Varanasi: mafia e inquinamento "minacce alla salute del Gange"
Mumbai (AsiaNews) – Inquinamento e mafie legate al settore edilizio. Sono queste le prime minacce alla “salute” del Gange, fiume sacro per gli indù e vitale per la popolazione e l’economia dell’India. Ne parla ad AsiaNews p. Anand Mathew Ims, che a Varanasi dirige l’associazione culturale Vishwa Jyoti Communications, impegnata nella salvaguardia dell’ambiente e nella promozione dei diritti umani e dell’educazione primaria. “Per me – spiega – come cristiano e come essere umano, la prima preoccupazione è collaborare con Dio per custodire il creato. L’acqua è un aspetto essenziale di questa missione”.
Il Gange è una fondamentale risorsa di acqua potabile per l’India.
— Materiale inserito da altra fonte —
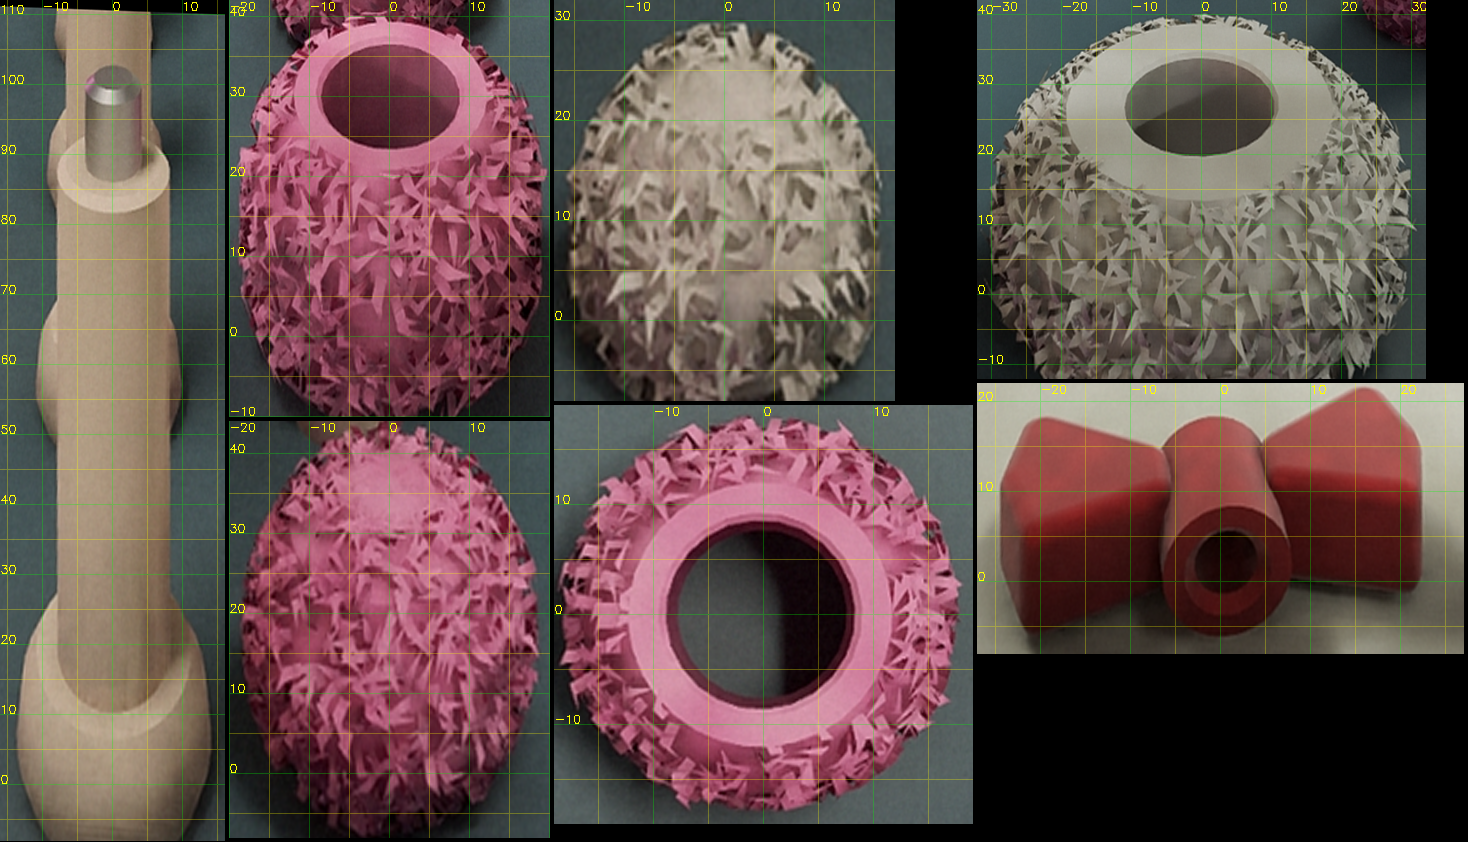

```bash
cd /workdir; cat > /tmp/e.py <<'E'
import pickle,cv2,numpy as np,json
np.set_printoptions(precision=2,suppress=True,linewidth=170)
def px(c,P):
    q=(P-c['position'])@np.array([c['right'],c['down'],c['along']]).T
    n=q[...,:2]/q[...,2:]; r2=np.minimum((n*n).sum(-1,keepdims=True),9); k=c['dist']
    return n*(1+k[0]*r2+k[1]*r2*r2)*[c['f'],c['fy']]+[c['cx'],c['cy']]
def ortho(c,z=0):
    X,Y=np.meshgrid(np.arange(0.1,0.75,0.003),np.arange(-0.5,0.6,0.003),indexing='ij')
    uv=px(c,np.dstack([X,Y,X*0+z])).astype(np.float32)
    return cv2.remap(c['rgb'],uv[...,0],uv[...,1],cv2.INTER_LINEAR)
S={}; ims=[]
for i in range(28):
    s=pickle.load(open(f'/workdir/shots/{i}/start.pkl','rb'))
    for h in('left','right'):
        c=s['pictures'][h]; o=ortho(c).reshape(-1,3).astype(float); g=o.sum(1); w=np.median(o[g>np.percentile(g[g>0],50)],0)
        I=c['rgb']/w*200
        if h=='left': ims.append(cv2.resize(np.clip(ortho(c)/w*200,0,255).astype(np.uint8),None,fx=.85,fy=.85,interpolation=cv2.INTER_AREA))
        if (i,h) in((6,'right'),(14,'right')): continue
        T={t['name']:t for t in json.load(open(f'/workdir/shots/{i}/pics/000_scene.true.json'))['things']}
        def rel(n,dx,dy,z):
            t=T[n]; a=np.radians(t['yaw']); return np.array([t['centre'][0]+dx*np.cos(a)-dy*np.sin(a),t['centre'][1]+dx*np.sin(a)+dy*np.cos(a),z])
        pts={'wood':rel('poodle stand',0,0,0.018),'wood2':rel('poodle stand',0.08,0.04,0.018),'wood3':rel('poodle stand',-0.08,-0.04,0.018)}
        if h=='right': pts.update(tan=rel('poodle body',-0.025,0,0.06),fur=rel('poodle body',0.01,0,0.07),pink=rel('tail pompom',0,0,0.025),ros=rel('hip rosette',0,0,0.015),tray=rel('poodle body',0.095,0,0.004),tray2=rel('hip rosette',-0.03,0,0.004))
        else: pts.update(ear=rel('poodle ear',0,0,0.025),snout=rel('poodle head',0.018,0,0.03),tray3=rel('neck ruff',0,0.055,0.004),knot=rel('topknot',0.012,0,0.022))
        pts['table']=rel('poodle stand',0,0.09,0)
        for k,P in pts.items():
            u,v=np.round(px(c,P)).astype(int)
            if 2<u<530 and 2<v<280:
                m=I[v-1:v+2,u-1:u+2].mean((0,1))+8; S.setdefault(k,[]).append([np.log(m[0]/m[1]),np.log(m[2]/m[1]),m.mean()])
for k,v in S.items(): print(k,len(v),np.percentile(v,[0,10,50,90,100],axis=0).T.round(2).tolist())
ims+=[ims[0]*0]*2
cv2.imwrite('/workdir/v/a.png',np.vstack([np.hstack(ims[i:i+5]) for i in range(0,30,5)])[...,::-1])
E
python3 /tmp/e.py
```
Un quarto degli 1,2 miliardi della popolazione vive in città e villaggi lungo il suo corso. Lungo 2.500 chilometri dal ghiacciaio Gangotri sull’Himalaya (Uttarkhand), attraversa Uttar Pradesh, Bihar e West Bengal. Da qui entra in Bangladesh, dove è chiamato Padma, e si unisce con il Brahmaputra per sfociare nella Baia del Bengala con il delta più ampio del mondo.
“La nostra missione profetica – afferma il sacerdote ad AsiaNews – è salvare queste acque non solo dalle mafie edilizie, ma anche dall’inquinamento. Il Gange è contaminato in eguale misura da rifiuti domestici e da inquinanti industriali, che vengono gettati nel fiume senza essere trattati. Questo rappresenta un pericolo per la salute di oltre 400 milioni di persone, che ogni giorno usano le sue acque in modo diretto o indiretto”.
La loro opera si concentra anzitutto sugli affluenti del grande fiume: “Il nostro Primo ministro parla sempre di pulire il Gange, tuttavia la pulizia e l’abbellimento ‘cosmetico’ avvengono solo sulle banchine. Tuttavia il Gange non può essere ripulito se non ci si occupa prima dei fiumi Assi e Varuna, che circondano Varanasi”.
È inevitabile, spiega p. Mathew, “che i poveri e gli emarginati siano più colpiti. Essi hanno le loro tradizioni indigene, la maggior parte delle quali si svolgono lungo il bacino. Le loro festività e le loro culture sono basate sui fiumi. Molti dimorano lungo le banchine e incentrano la loro sopravvivenza sul fiume: sono pescatori, marinai, lavandai”.
Adesso però, a causa di abusi edilizi queste persone “stanno perdendo tutto”. Le società di costruzione, racconta, “ormai stanno costruendo palazzi non solo lungo gli argini, ma addirittura in mezzo al fiume. È chiaro che l’intera sopravvivenza dei poveri è stata strappata via. Per questo per noi è una missione cristiana, vogliamo restituire ai poveri ciò che hanno perso”.
Il direttore dell’associazione culturale ricorda: “Per la Giornata mondiale della Pace del 2010 papa Benedetto XVI aveva scelto come tema ‘Se vuoi coltivare la pace, custodisci il creato’. Questo è molto vero e fondamentale nella nostra missione. Se falliamo nel preservare e nel proteggere la creazione, non possiamo aspirare alla pace. E l’acqua è la risorsa base di tutto”.